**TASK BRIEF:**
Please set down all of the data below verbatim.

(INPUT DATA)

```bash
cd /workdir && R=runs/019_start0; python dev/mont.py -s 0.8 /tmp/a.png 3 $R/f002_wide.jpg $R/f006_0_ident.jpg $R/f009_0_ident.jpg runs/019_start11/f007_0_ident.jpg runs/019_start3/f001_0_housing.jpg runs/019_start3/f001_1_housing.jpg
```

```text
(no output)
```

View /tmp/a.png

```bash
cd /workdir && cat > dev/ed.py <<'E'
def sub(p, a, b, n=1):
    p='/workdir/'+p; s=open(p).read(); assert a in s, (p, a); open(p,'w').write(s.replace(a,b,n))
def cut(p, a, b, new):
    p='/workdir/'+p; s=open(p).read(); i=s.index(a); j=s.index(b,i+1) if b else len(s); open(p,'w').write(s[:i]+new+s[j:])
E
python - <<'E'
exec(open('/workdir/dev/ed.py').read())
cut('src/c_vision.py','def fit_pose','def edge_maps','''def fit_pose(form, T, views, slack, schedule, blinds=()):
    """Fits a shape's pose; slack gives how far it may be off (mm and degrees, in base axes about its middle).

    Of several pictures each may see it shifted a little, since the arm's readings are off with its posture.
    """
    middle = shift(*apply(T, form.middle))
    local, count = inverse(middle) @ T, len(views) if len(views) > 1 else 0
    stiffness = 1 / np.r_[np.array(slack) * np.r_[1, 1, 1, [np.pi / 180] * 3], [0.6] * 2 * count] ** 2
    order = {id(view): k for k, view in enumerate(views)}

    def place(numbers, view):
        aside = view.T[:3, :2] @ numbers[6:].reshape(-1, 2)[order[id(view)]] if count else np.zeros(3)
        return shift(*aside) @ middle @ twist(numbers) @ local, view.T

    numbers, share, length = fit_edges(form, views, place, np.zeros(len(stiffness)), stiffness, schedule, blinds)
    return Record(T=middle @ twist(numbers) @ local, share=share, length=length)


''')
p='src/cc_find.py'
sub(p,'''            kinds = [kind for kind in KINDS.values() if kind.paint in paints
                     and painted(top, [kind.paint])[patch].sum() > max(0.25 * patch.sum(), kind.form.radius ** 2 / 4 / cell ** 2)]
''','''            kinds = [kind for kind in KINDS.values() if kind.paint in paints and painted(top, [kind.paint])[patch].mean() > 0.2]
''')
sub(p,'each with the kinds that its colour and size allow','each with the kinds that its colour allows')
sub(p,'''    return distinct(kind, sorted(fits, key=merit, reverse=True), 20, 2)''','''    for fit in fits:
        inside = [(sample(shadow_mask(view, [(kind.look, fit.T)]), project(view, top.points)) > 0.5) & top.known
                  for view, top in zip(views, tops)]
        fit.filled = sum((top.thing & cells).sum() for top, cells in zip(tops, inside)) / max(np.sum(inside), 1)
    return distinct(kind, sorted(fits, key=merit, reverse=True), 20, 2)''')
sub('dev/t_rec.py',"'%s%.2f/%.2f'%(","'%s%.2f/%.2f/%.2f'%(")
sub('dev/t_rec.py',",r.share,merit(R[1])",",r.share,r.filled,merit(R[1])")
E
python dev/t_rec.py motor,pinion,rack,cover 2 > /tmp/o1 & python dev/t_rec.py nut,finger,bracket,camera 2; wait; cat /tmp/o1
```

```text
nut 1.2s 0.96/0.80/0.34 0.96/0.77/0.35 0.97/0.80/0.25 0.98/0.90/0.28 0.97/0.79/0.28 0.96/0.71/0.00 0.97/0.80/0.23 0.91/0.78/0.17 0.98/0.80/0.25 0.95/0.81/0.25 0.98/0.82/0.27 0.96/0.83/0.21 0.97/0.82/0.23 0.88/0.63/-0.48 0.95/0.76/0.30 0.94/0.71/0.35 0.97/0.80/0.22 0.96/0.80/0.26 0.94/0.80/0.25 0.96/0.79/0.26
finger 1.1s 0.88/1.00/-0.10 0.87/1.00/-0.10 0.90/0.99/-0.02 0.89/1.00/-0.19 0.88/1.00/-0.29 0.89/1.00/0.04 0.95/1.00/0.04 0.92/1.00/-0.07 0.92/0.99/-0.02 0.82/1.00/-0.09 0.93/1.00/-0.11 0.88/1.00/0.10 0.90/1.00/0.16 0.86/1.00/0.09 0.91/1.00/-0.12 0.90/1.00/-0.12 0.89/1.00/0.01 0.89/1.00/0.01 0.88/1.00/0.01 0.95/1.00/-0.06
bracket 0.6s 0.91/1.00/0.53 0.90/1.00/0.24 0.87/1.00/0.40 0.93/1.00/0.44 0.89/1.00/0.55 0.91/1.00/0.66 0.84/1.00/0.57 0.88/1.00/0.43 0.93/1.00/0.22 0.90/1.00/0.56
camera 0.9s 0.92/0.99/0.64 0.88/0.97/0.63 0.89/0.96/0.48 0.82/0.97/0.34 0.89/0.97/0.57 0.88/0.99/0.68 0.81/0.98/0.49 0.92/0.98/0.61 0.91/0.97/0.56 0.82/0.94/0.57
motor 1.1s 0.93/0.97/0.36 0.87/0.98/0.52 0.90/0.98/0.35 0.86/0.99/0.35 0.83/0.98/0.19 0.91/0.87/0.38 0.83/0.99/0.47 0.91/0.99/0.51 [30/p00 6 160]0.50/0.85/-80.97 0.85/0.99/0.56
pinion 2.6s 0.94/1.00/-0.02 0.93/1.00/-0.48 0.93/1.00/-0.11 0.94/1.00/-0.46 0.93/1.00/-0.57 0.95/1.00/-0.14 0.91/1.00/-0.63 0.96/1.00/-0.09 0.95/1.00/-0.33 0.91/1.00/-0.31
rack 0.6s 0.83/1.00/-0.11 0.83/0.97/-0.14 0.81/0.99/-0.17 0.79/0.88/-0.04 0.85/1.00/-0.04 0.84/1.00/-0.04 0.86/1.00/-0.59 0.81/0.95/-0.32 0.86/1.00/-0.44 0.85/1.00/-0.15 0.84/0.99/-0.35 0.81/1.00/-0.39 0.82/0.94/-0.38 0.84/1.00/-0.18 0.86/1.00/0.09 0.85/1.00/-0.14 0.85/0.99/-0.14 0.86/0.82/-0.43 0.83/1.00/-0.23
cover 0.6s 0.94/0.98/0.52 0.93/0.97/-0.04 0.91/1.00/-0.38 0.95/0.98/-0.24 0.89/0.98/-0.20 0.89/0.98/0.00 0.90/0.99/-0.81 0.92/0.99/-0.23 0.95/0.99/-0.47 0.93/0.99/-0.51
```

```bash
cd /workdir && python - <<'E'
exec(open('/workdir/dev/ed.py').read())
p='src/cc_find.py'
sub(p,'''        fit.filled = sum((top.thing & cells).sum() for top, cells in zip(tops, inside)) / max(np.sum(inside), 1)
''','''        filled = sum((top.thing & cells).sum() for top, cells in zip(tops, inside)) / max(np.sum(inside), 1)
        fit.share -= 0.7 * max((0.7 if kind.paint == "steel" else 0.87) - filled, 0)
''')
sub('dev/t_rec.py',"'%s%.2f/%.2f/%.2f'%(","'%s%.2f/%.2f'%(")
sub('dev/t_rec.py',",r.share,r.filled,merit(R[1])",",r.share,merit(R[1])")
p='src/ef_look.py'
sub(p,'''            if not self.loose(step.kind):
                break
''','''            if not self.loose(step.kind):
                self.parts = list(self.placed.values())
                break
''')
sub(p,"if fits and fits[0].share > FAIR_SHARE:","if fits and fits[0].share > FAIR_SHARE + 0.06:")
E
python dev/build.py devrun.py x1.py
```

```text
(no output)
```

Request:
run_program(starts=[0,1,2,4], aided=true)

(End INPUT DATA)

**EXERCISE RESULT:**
```bash
cd /workdir && R=runs/019_start0; python dev/mont.py -s 0.8 /tmp/a.png 3 $R/f002_wide.jpg $R/f006_0_ident.jpg $R/f009_0_ident.jpg runs/019_start11/f007_0_ident.jpg runs/019_start3/f001_0_housing.jpg runs/019_start3/f001_1_housing.jpg
```

```text
(no output)
```

View /tmp/a.png

```bash
cd /workdir && cat > dev/ed.py <<'E'
def sub(p, a, b, n=1):
    p='/workdir/'+p; s=open(p).read(); assert a in s, (p, a); open(p,'w').write(s.replace(a,b,n))
def cut(p, a, b, new):
    p='/workdir/'+p; s=open(p).read(); i=s.index(a); j=s.index(b,i+1) if b else len(s); open(p,'w').write(s[:i]+new+s[j:])
E
python - <<'E'
exec(open('/workdir/dev/ed.py').read())
cut('src/c_vision.py','def fit_pose','def edge_maps','''def fit_pose(form, T, views, slack, schedule, blinds=()):
    """Fits a shape's pose; slack gives how far it may be off (mm and degrees, in base axes about its middle).

    Of several pictures each may see it shifted a little, since the arm's readings are off with its posture.
    """
    middle = shift(*apply(T, form.middle))
    local, count = inverse(middle) @ T, len(views) if len(views) > 1 else 0
    stiffness = 1 / np.r_[np.array(slack) * np.r_[1, 1, 1, [np.pi / 180] * 3], [0.6] * 2 * count] ** 2
    order = {id(view): k for k, view in enumerate(views)}

    def place(numbers, view):
        aside = view.T[:3, :2] @ numbers[6:].reshape(-1, 2)[order[id(view)]] if count else np.zeros(3)
        return shift(*aside) @ middle @ twist(numbers) @ local, view.T

    numbers, share, length = fit_edges(form, views, place, np.zeros(len(stiffness)), stiffness, schedule, blinds)
    return Record(T=middle @ twist(numbers) @ local, share=share, length=length)


''')
p='src/cc_find.py'
sub(p,'''            kinds = [kind for kind in KINDS.values() if kind.paint in paints
                     and painted(top, [kind.paint])[patch].sum() > max(0.25 * patch.sum(), kind.form.radius ** 2 / 4 / cell ** 2)]
''','''            kinds = [kind for kind in KINDS.values() if kind.paint in paints and painted(top, [kind.paint])[patch].mean() > 0.2]
''')
sub(p,'each with the kinds that its colour and size allow','each with the kinds that its colour allows')
sub(p,'''    return distinct(kind, sorted(fits, key=merit, reverse=True), 20, 2)''','''    for fit in fits:
        inside = [(sample(shadow_mask(view, [(kind.look, fit.T)]), project(view, top.points)) > 0.5) & top.known
                  for view, top in zip(views, tops)]
        fit.filled = sum((top.thing & cells).sum() for top, cells in zip(tops, inside)) / max(np.sum(inside), 1)
    return distinct(kind, sorted(fits, key=merit, reverse=True), 20, 2)''')
sub('dev/t_rec.py',"'%s%.2f/%.2f'%(","'%s%.2f/%.2f/%.2f'%(")
sub('dev/t_rec.py',",r.share,merit(R[1])",",r.share,r.filled,merit(R[1])")
E
python dev/t_rec.py motor,pinion,rack,cover 2 > /tmp/o1 & python dev/t_rec.py nut,finger,bracket,camera 2; wait; cat /tmp/o1
```

```text
nut 1.2s 0.96/0.80/0.34 0.96/0.77/0.35 0.97/0.80/0.25 0.98/0.90/0.28 0.97/0.79/0.28 0.96/0.71/0.00 0.97/0.80/0.23 0.91/0.78/0.17 0.98/0.80/0.25 0.95/0.81/0.25 0.98/0.82/0.27 0.96/0.83/0.21 0.97/0.82/0.23 0.88/0.63/-0.48 0.95/0.76/0.30 0.94/0.71/0.35 0.97/0.80/0.22 0.96/0.80/0.26 0.94/0.80/0.25 0.96/0.79/0.26
finger 1.1s 0.88/1.00/-0.10 0.87/1.00/-0.10 0.90/0.99/-0.02 0.89/1.00/-0.19 0.88/1.00/-0.29 0.89/1.00/0.04 0.95/1.00/0.04 0.92/1.00/-0.07 0.92/0.99/-0.02 0.82/1.00/-0.09 0.93/1.00/-0.11 0.88/1.00/0.10 0.90/1.00/0.16 0.86/1.00/0.09 0.91/1.00/-0.12 0.90/1.00/-0.12 0.89/1.00/0.01 0.89/1.00/0.01 0.88/1.00/0.01 0.95/1.00/-0.06
bracket 0.6s 0.91/1.00/0.53 0.90/1.00/0.24 0.87/1.00/0.40 0.93/1.00/0.44 0.89/1.00/0.55 0.91/1.00/0.66 0.84/1.00/0.57 0.88/1.00/0.43 0.93/1.00/0.22 0.90/1.00/0.56
camera 0.9s 0.92/0.99/0.64 0.88/0.97/0.63 0.89/0.96/0.48 0.82/0.97/0.34 0.89/0.97/0.57 0.88/0.99/0.68 0.81/0.98/0.49 0.92/0.98/0.61 0.91/0.97/0.56 0.82/0.94/0.57
motor 1.1s 0.93/0.97/0.36 0.87/0.98/0.52 0.90/0.98/0.35 0.86/0.99/0.35 0.83/0.98/0.19 0.91/0.87/0.38 0.83/0.99/0.47 0.91/0.99/0.51 [30/p00 6 160]0.50/0.85/-80.97 0.85/0.99/0.56
pinion 2.6s 0.94/1.00/-0.02 0.93/1.00/-0.48 0.93/1.00/-0.11 0.94/1.00/-0.46 0.93/1.00/-0.57 0.95/1.00/-0.14 0.91/1.00/-0.63 0.96/1.00/-0.09 0.95/1.00/-0.33 0.91/1.00/-0.31
rack 0.6s 0.83/1.00/-0.11 0.83/0.97/-0.14 0.81/0.99/-0.17 0.79/0.88/-0.04 0.85/1.00/-0.04 0.84/1.00/-0.04 0.86/1.00/-0.59 0.81/0.95/-0.32 0.86/1.00/-0.44 0.85/1.00/-0.15 0.84/0.99/-0.35 0.81/1.00/-0.39 0.82/0.94/-0.38 0.84/1.00/-0.18 0.86/1.00/0.09 0.85/1.00/-0.14 0.85/0.99/-0.14 0.86/0.82/-0.43 0.83/1.00/-0.23
cover 0.6s 0.94/0.98/0.52 0.93/0.97/-0.04 0.91/1.00/-0.38 0.95/0.98/-0.24 0.89/0.98/-0.20 0.89/0.98/0.00 0.90/0.99/-0.81 0.92/0.99/-0.23 0.95/0.99/-0.47 0.93/0.99/-0.51
```

```bash
cd /workdir && python - <<'E'
exec(open('/workdir/dev/ed.py').read())
p='src/cc_find.py'
sub(p,'''        fit.filled = sum((top.thing & cells).sum() for top, cells in zip(tops, inside)) / max(np.sum(inside), 1)
''','''        filled = sum((top.thing & cells).sum() for top, cells in zip(tops, inside)) / max(np.sum(inside), 1)
        fit.share -= 0.7 * max((0.7 if kind.paint == "steel" else 0.87) - filled, 0)
''')
sub('dev/t_rec.py',"'%s%.2f/%.2f/%.2f'%(","'%s%.2f/%.2f'%(")
sub('dev/t_rec.py',",r.share,r.filled,merit(R[1])",",r.share,merit(R[1])")
p='src/ef_look.py'
sub(p,'''            if not self.loose(step.kind):
                break
''','''            if not self.loose(step.kind):
                self.parts = list(self.placed.values())
                break
''')
sub(p,"if fits and fits[0].share > FAIR_SHARE:","if fits and fits[0].share > FAIR_SHARE + 0.06:")
E
python dev/build.py devrun.py x1.py
```

```text
(no output)
```

Request:
run_program(starts=[0,1,2,4], aided=true)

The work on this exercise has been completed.